In particular, evidence suggests more women will choose highly effective long-acting reversible contraceptives (LARCs), such as intrauterine devices (IUDs), that previously would have been too expensive.

However, cost is not the only barrier women face when considering their contraceptive options. Many women may be uncertain about what their plans cover or unaware of the attributes of various methods now within their financial reach, according to Weisman and Chuang. Their primary care providers may not be trained in the provision of LARCs, and insertion of IUDs and implants may require referrals to obstetrician-gynecologists.

To address these challenges, the researchers recommend clear communication to the public about the Affordable Care Act contraceptive coverage mandate and to private-plan enrollees about their plans' contraceptive coverage.

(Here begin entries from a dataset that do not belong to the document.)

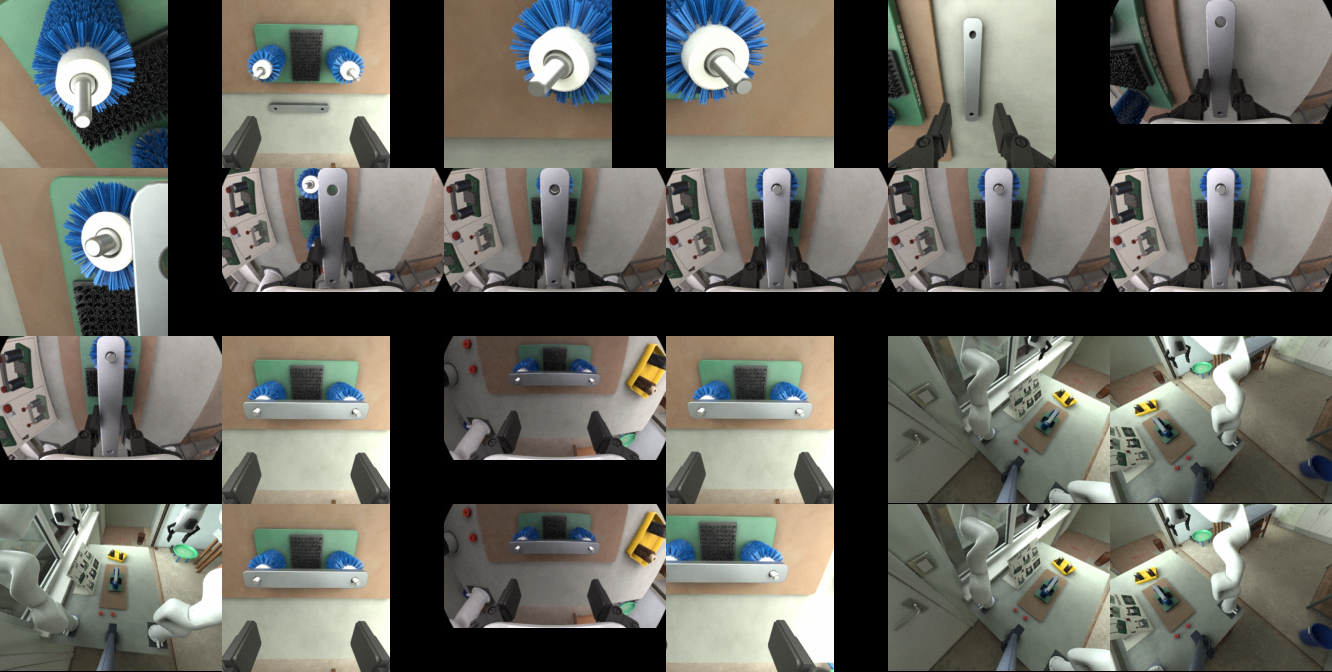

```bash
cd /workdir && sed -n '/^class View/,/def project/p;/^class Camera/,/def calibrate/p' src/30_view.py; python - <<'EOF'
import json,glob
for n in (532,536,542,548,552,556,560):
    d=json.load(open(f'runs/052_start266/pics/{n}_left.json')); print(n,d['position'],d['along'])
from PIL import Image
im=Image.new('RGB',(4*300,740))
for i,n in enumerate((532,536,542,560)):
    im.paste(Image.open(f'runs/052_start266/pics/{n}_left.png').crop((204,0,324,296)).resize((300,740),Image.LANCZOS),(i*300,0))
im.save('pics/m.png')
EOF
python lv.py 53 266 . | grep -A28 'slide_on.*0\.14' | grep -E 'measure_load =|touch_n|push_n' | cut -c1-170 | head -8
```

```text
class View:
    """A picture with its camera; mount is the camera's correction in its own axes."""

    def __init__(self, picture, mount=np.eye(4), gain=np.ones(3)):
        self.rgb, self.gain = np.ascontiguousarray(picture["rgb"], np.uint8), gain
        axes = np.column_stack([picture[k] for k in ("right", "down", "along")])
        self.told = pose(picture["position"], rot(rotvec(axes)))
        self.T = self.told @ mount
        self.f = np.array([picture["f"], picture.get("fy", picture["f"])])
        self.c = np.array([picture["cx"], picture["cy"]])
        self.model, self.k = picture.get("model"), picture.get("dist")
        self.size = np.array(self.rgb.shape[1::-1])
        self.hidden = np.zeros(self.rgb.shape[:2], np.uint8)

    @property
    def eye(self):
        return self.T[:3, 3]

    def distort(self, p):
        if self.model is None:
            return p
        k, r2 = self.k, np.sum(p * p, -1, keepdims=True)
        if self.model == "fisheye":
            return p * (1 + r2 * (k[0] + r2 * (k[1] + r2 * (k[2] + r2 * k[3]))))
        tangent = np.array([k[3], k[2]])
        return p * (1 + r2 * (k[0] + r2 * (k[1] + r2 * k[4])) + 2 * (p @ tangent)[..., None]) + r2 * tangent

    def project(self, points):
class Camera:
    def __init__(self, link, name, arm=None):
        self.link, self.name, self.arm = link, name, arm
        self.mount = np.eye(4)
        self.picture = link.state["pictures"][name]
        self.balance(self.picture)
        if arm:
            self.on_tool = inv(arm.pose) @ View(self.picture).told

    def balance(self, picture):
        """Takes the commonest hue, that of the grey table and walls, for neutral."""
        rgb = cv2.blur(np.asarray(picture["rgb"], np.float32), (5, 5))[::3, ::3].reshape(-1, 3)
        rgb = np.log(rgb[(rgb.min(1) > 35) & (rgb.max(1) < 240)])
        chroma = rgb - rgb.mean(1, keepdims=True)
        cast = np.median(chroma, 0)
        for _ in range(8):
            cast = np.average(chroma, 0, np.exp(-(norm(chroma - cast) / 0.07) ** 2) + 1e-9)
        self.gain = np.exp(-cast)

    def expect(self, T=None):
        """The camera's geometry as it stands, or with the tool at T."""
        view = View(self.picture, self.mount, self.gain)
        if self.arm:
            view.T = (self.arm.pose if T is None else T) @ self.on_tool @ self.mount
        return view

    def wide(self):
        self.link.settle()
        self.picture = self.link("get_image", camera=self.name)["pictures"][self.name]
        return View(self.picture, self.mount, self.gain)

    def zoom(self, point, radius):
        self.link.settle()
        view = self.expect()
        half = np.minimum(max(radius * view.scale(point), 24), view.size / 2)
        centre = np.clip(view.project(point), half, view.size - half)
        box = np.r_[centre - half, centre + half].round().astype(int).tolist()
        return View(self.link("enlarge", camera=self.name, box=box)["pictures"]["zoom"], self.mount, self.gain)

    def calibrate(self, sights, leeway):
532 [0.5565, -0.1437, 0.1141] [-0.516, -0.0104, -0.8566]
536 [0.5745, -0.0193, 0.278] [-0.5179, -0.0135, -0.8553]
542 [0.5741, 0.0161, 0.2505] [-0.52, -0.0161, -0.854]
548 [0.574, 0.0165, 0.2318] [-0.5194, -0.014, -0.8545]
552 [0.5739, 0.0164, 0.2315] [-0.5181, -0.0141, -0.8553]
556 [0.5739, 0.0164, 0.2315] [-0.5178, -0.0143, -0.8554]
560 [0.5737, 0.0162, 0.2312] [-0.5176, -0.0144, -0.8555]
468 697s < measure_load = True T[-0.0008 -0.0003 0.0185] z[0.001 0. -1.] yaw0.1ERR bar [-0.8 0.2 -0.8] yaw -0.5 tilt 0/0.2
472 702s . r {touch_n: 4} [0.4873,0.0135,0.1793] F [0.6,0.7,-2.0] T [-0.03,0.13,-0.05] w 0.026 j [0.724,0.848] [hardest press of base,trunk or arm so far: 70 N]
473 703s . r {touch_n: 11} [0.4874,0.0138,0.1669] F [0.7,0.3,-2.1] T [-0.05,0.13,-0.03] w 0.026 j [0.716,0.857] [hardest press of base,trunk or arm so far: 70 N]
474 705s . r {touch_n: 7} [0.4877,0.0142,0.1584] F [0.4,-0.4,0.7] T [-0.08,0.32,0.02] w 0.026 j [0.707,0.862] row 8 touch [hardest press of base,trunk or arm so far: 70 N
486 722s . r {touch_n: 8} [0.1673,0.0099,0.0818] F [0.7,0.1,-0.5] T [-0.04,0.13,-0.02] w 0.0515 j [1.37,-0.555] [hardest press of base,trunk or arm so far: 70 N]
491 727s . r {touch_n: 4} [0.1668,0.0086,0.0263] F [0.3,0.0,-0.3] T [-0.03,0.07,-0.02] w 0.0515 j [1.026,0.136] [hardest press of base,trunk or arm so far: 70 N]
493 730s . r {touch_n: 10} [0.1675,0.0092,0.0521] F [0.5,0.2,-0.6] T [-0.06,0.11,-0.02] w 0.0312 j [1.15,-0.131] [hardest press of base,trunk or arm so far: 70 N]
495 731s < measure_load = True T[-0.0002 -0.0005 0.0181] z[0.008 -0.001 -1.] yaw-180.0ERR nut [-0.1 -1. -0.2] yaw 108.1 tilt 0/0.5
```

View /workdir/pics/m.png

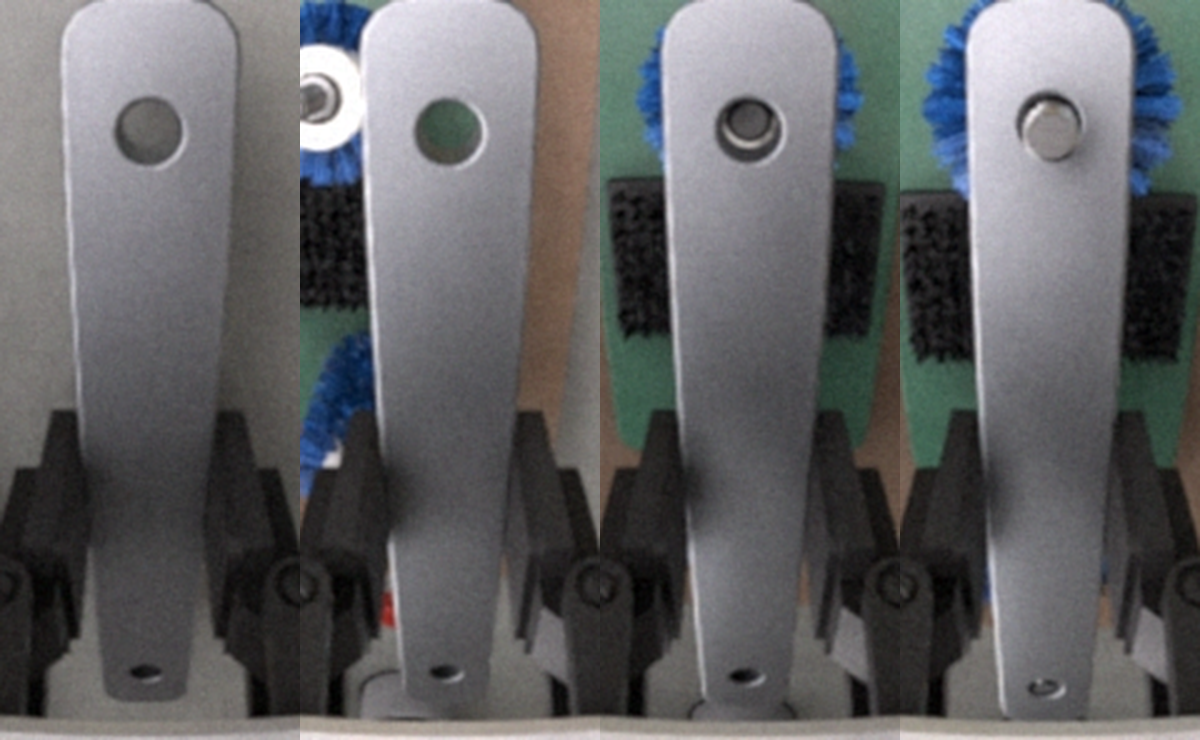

They also recommend training primary-care providers and creating seamless referral arrangements between these providers and those who can provide LARCs.

In addition, Weisman and Chuang call for the "design, assessment and dissemination of woman-centered information and decision tools to help women make optimal contraceptive choices in the context of their own life circumstances and preferences." Their commentary offers examples of current initiatives in Massachusetts and Pennsylvania to develop and disseminate such decision tools.

"All of the publicity about the Supreme Court's Hobby Lobby decision may have confused women who have first-dollar coverage through their employer's health insurance or through the new exchanges," said Weisman. "Women need accurate information about their coverage and about their contraceptive options so that they can obtain whatever contraceptive method best meets their needs. Avoiding unintended pregnancy is a key component of women's health that we should not lose sight of."